A Santanero le quedó impregnada la sangre de Román en el pitón derecho. Lo sigo viendo, no sé cuántas horas después, igual que lo vi en la plaza. Desde lejos, marcada la línea donde quedó atrancado el toro, la excavadora de muslos paralizada en el último tramo de la perforación. La curva del cuerno no le cabe a nadie. Una funda de sangre arterial, brillante, anillando el pitón, oscureciendo la punta negra, que en algún momento de la secuencia goteaba como un grifo mal cerrado.

Santanero pretendía levantarse otra vez. Hizo dos intentos. Golpeaba el suelo con las manos. Estaba rodeado de banderilleros, que observaban la zona de guerra. Todas las miradas se dirigían al mismo punto. Tres toreros se llevaron al herido a la enfermería. El traslado fue lento, agarrotadas las manos y las piernas, como si no quisieran derramarlo. Desaparecieron por el túnel que conecta el ruedo con el quirófano.

¿Por qué tenía tanta sangre ese pitón? La lidia pintarrajea los cuernos con salpicaduras del lomo. Esta vez era diferente. Boqueaba el toro, buscando el oxígeno que le robaba la espada. La conclusión fue fría.
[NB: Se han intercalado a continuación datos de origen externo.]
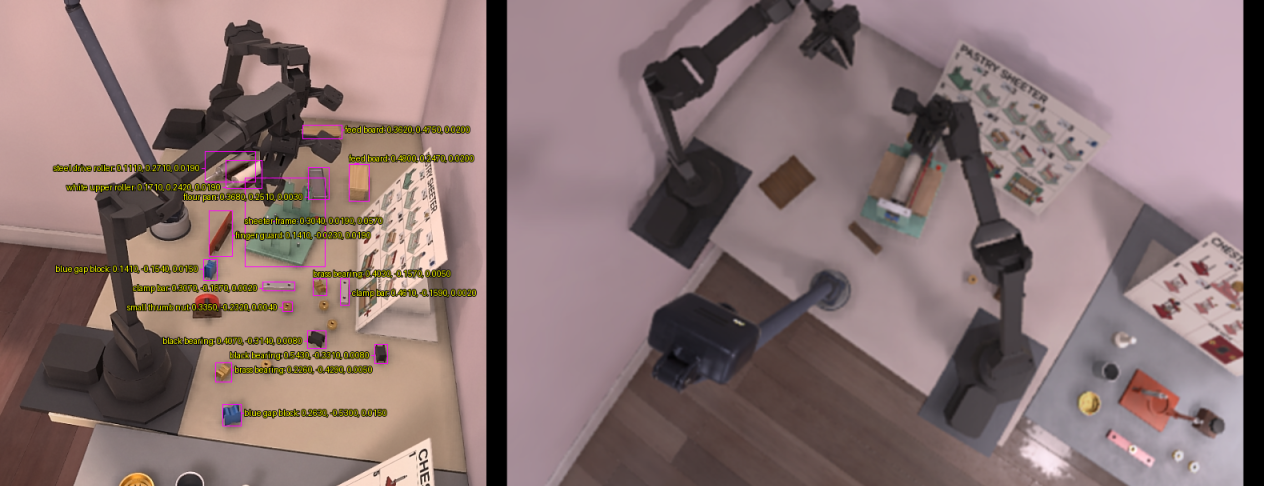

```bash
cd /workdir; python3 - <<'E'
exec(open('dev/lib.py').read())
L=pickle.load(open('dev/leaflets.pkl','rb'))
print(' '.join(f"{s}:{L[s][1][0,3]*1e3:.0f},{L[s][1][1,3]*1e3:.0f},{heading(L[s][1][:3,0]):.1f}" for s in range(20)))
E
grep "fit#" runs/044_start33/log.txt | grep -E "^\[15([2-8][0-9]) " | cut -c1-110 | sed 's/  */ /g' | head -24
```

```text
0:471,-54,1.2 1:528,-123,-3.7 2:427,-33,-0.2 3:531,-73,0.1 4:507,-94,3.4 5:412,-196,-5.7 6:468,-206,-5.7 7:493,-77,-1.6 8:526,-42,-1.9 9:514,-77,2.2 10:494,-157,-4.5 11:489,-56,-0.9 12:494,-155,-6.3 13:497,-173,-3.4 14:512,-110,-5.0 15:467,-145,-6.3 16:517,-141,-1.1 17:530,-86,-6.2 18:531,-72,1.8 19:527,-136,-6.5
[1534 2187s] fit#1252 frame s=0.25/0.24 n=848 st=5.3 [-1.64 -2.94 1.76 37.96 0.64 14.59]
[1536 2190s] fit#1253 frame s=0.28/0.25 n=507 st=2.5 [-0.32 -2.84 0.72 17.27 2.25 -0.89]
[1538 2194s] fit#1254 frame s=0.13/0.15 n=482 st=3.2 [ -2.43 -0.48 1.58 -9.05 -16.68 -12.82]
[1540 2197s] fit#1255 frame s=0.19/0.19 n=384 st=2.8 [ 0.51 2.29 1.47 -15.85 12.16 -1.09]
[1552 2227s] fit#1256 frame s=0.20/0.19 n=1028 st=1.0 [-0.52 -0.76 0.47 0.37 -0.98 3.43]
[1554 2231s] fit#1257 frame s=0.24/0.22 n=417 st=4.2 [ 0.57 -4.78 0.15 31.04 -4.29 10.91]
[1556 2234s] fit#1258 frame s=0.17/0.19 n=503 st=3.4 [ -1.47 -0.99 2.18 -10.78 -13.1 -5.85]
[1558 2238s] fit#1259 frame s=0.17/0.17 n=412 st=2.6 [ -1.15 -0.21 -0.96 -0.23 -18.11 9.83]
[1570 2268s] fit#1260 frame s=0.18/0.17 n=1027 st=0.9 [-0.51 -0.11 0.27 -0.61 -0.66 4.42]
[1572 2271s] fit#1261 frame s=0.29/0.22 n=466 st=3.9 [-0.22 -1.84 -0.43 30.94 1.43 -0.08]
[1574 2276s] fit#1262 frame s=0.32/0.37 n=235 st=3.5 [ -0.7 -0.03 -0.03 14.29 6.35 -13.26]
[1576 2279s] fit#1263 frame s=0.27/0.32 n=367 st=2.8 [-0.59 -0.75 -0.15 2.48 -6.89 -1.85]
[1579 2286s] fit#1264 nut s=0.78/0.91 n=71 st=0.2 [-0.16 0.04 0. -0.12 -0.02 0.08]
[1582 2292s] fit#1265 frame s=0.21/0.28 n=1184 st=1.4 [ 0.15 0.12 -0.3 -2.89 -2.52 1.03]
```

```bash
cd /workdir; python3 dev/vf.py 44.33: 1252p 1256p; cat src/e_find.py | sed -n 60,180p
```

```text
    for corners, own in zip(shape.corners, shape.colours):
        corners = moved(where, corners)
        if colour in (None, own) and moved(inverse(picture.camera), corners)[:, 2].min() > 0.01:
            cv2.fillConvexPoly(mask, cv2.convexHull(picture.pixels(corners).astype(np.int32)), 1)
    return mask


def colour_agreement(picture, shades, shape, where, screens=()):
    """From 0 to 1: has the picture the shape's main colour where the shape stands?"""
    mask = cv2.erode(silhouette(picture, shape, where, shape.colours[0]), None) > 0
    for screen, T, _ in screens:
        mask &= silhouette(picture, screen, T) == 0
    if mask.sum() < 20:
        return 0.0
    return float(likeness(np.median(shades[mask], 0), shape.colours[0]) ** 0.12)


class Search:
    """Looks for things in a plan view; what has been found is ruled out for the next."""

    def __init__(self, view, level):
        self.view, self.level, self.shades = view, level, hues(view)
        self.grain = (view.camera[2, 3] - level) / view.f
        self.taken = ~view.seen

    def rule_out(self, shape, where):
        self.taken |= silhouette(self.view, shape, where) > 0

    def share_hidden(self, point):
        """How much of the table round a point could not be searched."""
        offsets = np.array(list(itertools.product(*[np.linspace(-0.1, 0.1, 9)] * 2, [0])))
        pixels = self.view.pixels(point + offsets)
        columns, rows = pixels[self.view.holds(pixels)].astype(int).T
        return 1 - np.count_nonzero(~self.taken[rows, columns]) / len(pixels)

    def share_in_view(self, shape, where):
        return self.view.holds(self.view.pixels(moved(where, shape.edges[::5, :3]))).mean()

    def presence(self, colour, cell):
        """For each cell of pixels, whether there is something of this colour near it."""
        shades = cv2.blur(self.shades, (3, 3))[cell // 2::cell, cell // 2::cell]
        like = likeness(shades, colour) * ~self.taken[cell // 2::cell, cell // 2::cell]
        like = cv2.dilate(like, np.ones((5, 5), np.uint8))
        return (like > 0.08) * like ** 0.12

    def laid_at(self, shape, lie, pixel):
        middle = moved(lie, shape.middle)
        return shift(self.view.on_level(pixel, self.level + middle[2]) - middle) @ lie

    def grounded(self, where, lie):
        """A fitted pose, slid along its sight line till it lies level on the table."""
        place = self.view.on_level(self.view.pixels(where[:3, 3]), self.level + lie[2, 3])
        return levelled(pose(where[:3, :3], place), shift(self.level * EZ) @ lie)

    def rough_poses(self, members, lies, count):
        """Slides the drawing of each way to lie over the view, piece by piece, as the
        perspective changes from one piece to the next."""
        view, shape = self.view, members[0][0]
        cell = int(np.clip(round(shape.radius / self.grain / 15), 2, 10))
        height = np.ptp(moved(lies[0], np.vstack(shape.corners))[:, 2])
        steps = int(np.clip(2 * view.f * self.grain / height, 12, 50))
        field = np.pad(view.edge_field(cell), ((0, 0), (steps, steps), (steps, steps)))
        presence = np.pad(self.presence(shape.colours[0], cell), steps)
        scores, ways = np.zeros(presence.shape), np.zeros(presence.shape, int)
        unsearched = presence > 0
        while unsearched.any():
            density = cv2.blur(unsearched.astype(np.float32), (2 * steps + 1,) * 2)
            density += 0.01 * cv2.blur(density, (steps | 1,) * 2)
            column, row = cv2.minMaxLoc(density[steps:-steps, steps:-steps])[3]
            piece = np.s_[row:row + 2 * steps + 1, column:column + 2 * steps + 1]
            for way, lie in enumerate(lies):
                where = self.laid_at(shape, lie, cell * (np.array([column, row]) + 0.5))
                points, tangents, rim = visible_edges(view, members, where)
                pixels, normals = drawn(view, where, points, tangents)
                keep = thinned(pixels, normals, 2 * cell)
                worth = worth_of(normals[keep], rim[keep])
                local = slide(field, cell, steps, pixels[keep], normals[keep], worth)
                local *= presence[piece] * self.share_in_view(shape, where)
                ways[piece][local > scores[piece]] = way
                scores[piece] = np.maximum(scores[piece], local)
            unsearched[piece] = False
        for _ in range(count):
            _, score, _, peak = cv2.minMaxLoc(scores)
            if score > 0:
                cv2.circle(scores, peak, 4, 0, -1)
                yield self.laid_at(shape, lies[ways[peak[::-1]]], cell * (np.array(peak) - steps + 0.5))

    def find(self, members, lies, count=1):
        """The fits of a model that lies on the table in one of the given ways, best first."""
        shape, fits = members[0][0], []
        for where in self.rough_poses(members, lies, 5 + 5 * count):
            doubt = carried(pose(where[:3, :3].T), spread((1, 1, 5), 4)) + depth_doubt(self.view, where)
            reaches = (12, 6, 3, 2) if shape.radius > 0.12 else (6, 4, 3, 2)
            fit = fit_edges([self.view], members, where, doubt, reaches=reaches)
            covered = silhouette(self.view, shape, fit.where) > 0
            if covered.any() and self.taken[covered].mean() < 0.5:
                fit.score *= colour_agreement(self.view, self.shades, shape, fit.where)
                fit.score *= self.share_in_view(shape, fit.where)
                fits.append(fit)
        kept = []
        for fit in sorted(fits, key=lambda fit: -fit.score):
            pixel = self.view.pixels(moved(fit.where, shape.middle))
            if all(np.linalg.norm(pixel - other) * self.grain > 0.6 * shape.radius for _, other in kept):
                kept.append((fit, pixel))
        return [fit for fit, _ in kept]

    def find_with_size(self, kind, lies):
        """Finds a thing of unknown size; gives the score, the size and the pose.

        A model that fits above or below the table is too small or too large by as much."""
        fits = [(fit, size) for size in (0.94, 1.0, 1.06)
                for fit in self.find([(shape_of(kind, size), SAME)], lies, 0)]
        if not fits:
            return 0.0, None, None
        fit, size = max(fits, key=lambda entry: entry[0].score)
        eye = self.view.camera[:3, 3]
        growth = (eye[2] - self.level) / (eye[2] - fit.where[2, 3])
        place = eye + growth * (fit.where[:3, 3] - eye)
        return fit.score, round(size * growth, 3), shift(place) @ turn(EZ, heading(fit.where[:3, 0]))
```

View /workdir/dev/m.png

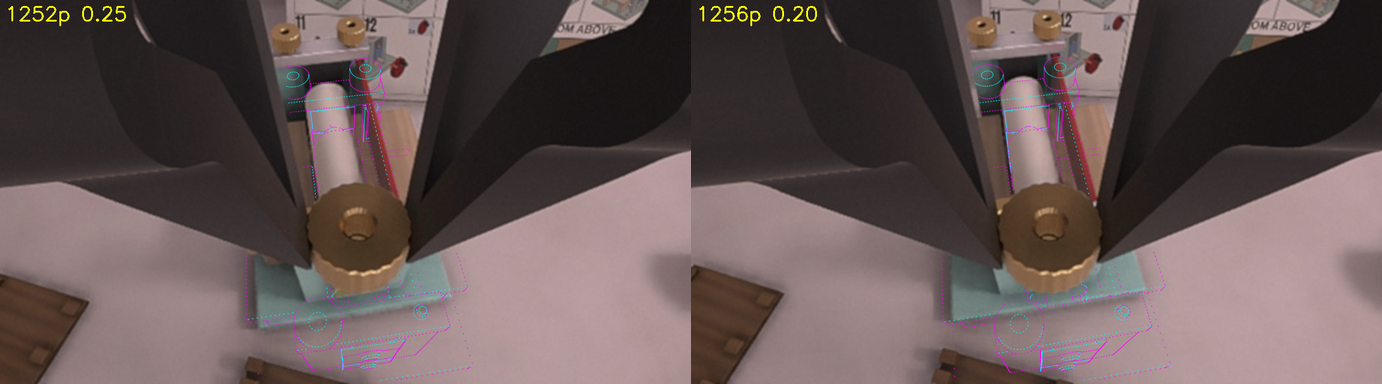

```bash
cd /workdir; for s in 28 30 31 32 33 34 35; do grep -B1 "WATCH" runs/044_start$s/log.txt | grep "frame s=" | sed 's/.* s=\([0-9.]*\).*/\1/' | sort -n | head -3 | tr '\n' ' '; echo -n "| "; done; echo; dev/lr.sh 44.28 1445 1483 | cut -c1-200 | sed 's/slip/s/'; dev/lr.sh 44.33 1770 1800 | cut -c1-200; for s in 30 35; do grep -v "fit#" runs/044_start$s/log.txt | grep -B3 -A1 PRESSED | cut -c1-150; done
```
En el suelo, un charco de sangre marcaba el lugar de la cornada, los últimos movimientos de Román en el ruedo. Al lado, cayó el toro de Baltasar Ibán, apoyado en las tablas, haciendo recuento. Debía oler mucho a hierro cerca de Santanero.

El choque fue violento. Luego, sacó el pitón del muslo con un brinco, desesperado. Santanero entendió que iba a morir. El esfuerzo de matar lo había matado. Francis Wolff describe la suerte suprema como "un gesto de arriesgar la vida para mostrar la superioridad. Un concepto de Hegel", dice. Wolff ve en la estocada "la superioridad del hombre que sabe que debe morir, capaz de arriesgar su vida porque conoce el valor de la vida".

A Román quizá nadie le haya explicado esa idea porque los que tienen que traducir a los toreros son los filósofos, no al revés.